Desempregada, Antonia Joyce Venancio
via despencar gradativamente seu padrão de vida. Logo
no primeiro mês cortou a assinatura de uma revista e
deixou de ir ao cinema -"um dos meus prazeres prediletos".
Parou de ir a restaurantes e desistiu do plano de saúde.
Resistiu o quanto pôde, mas cedeu: nada lhe doeu mais
do que ter de deixar a faculdade de psicologia. "Isso
para mim era o fim da linha." Quase não tinha
mais nada para reduzir em seu orçamento quando foi
salva por uma brincadeira de infância e acabou virando
empresária.
Negra, de olhos castanhos ("a cor dos olhos é
herança de meu avô que veio do Egito"),
Antonia cresceu com uma avó que lhe fazia, com meias
velhas, bonecas negras. As primas e primos, além de
alguns amigos negros, seduziam-se pela destreza daquela habilidosa
avó, com suas originais bonecas. "As bonecas faziam
um sucesso danado."
A boneca virou, na família, mais um detalhe para discutir
preconceito racial. "Só havia bonecas brancas,
quase sempre loiras." A própria Antonia sentiu,
diversas vezes, o peso da cor. Certa vez, a professora pediu
que os alunos trouxessem recorte de jornal ligado à
profissão que gostariam de seguir. Antonia levou uma
propaganda com a foto de uma aeromoça. Seja por preconceito,
seja por sentir que a menina estava fantasiando um futuro
impossível, a professora deu-lhe, ali mesmo na classe,
a foto de uma mulher negra para incluir em seu trabalho. Era
a foto de uma empregada doméstica. "Nunca mais
me esqueci daquilo; era como se uma negra só pudesse
ser empregada doméstica."
Acuada há mais de 12 meses pelo desemprego, inspirou-se
na avó e chamou a família para ajudá-la
a criar bonecas negras, quem sabe ganharia algum dinheiro.

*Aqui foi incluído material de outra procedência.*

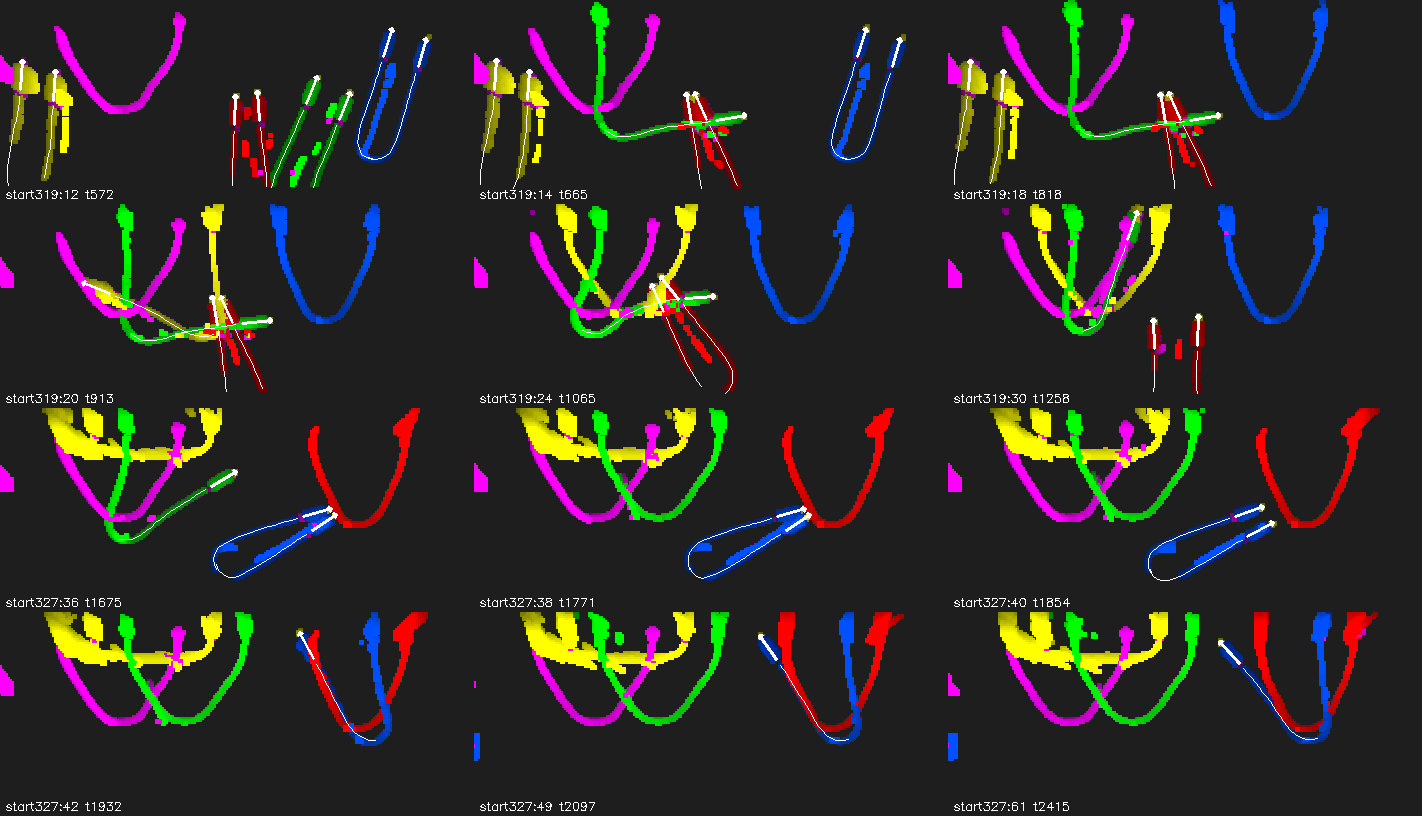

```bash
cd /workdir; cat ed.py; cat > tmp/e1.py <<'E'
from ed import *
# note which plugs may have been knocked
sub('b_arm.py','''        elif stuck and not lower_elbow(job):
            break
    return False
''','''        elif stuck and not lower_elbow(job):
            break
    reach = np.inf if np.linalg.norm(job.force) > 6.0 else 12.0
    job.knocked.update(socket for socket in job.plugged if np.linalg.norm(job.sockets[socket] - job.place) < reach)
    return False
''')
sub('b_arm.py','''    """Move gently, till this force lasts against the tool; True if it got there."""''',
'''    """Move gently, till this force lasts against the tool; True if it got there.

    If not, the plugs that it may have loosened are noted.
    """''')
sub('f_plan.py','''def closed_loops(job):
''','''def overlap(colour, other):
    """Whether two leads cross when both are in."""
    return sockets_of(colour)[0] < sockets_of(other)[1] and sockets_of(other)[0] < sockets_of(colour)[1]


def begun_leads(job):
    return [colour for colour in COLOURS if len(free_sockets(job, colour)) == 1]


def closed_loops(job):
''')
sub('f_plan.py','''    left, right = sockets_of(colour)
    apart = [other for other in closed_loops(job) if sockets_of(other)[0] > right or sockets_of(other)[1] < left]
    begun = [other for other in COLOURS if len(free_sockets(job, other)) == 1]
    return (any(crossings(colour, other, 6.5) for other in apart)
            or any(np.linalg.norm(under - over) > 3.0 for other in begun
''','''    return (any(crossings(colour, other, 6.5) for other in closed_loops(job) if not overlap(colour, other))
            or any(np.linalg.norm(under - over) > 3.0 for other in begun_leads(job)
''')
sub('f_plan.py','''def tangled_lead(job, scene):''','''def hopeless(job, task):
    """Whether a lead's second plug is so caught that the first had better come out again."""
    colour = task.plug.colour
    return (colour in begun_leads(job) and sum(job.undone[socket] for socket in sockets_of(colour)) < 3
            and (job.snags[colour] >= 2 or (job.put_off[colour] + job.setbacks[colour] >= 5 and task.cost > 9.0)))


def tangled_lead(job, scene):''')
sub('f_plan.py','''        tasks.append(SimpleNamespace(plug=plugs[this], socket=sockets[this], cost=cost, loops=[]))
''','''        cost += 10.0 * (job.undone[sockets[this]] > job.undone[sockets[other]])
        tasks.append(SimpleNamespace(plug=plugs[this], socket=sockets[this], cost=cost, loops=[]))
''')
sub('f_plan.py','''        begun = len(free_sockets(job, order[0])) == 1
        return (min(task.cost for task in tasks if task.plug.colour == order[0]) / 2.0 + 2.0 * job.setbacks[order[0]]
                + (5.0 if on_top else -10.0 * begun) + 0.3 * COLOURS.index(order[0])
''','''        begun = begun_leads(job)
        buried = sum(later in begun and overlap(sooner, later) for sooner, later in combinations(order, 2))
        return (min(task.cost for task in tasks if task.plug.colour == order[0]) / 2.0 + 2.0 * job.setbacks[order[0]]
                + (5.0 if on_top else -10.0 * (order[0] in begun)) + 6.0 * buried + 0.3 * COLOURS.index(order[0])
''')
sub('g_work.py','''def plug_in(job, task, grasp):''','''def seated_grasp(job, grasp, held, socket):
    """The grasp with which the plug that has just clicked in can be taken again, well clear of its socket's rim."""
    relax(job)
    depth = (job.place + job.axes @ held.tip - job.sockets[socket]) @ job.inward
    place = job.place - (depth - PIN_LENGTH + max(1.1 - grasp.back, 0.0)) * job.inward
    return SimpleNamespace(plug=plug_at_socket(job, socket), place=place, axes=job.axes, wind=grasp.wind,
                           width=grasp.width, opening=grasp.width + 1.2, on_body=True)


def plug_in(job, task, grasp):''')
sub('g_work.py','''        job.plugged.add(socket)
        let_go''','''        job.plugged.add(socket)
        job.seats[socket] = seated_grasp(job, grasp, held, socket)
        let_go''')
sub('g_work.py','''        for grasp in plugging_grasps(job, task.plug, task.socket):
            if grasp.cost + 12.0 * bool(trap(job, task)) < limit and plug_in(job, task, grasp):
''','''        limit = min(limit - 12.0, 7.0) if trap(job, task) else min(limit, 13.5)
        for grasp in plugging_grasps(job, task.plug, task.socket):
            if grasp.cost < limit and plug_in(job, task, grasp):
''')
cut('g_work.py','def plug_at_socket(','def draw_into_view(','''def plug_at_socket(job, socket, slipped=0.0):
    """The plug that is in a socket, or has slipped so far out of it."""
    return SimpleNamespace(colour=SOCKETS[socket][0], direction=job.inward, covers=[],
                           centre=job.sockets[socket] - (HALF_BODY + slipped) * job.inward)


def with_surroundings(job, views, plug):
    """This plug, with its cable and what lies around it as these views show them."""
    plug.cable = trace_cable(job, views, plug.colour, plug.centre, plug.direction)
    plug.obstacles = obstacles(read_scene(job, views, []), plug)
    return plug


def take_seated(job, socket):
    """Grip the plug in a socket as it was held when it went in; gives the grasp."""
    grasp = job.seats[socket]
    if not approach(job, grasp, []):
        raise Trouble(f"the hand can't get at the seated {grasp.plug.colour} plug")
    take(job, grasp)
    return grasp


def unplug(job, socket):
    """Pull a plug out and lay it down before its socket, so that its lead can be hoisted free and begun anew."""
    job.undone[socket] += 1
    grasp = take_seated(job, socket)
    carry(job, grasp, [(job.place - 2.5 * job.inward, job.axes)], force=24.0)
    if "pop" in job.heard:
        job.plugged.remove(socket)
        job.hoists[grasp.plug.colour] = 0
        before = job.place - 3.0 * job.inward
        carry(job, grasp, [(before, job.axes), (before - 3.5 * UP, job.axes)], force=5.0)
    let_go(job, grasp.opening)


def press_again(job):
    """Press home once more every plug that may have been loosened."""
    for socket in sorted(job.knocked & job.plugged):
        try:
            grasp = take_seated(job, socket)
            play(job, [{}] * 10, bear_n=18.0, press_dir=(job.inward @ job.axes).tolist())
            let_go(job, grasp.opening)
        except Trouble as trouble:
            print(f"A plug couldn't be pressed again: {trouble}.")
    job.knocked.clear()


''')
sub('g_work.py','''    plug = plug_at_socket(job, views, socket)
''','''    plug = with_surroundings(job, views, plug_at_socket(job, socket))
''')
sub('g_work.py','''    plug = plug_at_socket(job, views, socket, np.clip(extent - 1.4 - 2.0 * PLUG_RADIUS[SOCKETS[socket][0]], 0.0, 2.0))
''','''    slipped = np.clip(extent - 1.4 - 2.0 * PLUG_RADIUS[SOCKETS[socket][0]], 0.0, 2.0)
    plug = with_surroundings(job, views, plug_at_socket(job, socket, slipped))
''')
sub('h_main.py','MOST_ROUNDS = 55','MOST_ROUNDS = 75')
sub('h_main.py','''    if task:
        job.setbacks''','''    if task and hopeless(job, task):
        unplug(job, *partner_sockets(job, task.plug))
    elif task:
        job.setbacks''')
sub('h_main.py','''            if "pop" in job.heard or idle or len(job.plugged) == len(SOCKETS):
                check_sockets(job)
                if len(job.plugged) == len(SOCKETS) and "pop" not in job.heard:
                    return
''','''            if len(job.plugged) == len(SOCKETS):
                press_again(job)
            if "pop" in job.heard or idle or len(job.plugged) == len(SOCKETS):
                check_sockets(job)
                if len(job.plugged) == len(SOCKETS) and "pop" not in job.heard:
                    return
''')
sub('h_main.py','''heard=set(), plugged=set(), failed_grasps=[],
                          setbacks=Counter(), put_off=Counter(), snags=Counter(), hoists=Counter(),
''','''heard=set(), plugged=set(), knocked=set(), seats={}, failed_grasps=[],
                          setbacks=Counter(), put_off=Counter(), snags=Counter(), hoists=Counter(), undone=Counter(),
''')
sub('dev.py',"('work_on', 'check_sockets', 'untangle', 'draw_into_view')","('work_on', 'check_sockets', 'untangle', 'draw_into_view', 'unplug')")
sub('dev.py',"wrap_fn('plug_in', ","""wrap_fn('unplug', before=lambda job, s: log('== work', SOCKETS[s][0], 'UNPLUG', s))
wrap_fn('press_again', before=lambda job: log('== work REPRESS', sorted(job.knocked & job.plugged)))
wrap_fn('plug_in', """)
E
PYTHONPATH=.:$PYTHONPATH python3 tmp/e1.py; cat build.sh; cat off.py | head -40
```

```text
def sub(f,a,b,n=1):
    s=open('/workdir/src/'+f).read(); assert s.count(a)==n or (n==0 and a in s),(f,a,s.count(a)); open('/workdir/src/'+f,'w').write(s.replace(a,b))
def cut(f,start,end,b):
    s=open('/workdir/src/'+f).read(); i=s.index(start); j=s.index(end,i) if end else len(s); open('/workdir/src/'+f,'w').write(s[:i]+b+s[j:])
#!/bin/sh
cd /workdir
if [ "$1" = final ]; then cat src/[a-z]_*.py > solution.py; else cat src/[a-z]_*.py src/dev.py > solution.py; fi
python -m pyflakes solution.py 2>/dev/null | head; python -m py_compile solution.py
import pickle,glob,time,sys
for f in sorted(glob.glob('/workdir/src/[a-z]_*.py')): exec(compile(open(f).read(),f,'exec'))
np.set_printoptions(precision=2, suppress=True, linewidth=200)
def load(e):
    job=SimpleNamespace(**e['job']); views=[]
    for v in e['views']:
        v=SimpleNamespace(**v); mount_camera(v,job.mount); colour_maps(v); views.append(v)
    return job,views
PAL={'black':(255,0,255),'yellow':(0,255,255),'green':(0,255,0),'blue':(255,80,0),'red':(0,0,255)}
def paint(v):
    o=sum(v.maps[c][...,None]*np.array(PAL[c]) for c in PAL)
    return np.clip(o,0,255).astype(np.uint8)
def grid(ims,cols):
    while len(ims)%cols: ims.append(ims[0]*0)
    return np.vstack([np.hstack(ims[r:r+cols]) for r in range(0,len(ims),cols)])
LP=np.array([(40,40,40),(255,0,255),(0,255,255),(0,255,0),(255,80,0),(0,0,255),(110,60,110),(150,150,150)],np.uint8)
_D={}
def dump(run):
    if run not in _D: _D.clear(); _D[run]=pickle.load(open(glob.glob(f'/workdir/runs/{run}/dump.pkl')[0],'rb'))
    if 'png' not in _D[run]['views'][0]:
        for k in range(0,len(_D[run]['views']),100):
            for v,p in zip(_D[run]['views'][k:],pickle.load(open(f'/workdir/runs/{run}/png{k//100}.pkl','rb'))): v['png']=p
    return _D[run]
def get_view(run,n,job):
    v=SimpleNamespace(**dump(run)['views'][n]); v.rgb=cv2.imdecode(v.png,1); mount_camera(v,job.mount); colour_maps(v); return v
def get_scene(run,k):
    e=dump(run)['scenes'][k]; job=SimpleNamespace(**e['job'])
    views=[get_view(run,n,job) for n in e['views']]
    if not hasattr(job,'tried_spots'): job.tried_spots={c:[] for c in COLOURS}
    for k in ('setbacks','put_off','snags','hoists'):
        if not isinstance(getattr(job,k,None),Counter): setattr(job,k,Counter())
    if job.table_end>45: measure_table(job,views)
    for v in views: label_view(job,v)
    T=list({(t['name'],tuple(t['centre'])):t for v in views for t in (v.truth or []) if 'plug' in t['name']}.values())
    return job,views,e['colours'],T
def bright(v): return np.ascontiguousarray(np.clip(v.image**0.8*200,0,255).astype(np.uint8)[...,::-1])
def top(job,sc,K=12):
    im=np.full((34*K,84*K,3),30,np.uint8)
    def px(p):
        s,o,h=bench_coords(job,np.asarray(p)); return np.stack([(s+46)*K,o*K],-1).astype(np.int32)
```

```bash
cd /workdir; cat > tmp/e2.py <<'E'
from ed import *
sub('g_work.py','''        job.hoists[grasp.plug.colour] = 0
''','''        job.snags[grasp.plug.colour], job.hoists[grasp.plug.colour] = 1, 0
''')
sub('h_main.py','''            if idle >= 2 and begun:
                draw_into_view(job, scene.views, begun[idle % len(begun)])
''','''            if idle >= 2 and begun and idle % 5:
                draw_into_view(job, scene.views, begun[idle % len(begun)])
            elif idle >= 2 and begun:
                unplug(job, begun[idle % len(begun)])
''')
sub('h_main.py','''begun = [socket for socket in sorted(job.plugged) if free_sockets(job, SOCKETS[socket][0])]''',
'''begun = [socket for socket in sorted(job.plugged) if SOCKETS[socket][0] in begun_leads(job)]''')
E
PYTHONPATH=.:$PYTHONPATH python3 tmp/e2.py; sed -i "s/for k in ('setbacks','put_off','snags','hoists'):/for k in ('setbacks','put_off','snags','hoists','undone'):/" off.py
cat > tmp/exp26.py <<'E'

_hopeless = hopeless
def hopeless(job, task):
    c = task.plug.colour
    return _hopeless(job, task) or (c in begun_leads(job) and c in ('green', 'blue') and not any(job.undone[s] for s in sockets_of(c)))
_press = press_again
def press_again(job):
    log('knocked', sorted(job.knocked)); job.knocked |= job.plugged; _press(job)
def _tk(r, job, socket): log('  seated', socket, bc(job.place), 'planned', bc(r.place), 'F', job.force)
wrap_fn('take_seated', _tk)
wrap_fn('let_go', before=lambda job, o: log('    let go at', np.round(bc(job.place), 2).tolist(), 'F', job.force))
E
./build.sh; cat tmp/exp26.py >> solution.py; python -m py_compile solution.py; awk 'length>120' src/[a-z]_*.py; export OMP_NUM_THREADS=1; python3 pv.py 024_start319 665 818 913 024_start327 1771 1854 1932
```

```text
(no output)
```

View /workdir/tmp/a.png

"Ia para tudo quanto era canto vendendo meu produto."
Com o pouco que juntou, resolveu fazer uma aposta: abriu,
há quatros meses, uma loja numa garagem de menos de
15 m2.
Lentamente foi chegando a clientela, na onda do politicamente
correto e, mais que isso, do crescimento da classe média
negra. Na semana passada, foi surpreendida por uma entidade
de educação empresarial que lhe ofereceu ajuda
para dar escala às bonecas. Por fim, ligaram para ela
sugerindo "franchising", palavra que, até
então, tinha ouvido várias vezes, mas não
sabia o significado exato. Sabe agora que significa mais dinheiro,
para seus negócios e especialmente para voltar à
faculdade. "Fui salva por uma brincadeira."
Coluna originalmente publicada na
Folha de S.Paulo, na editoria Cotidiano.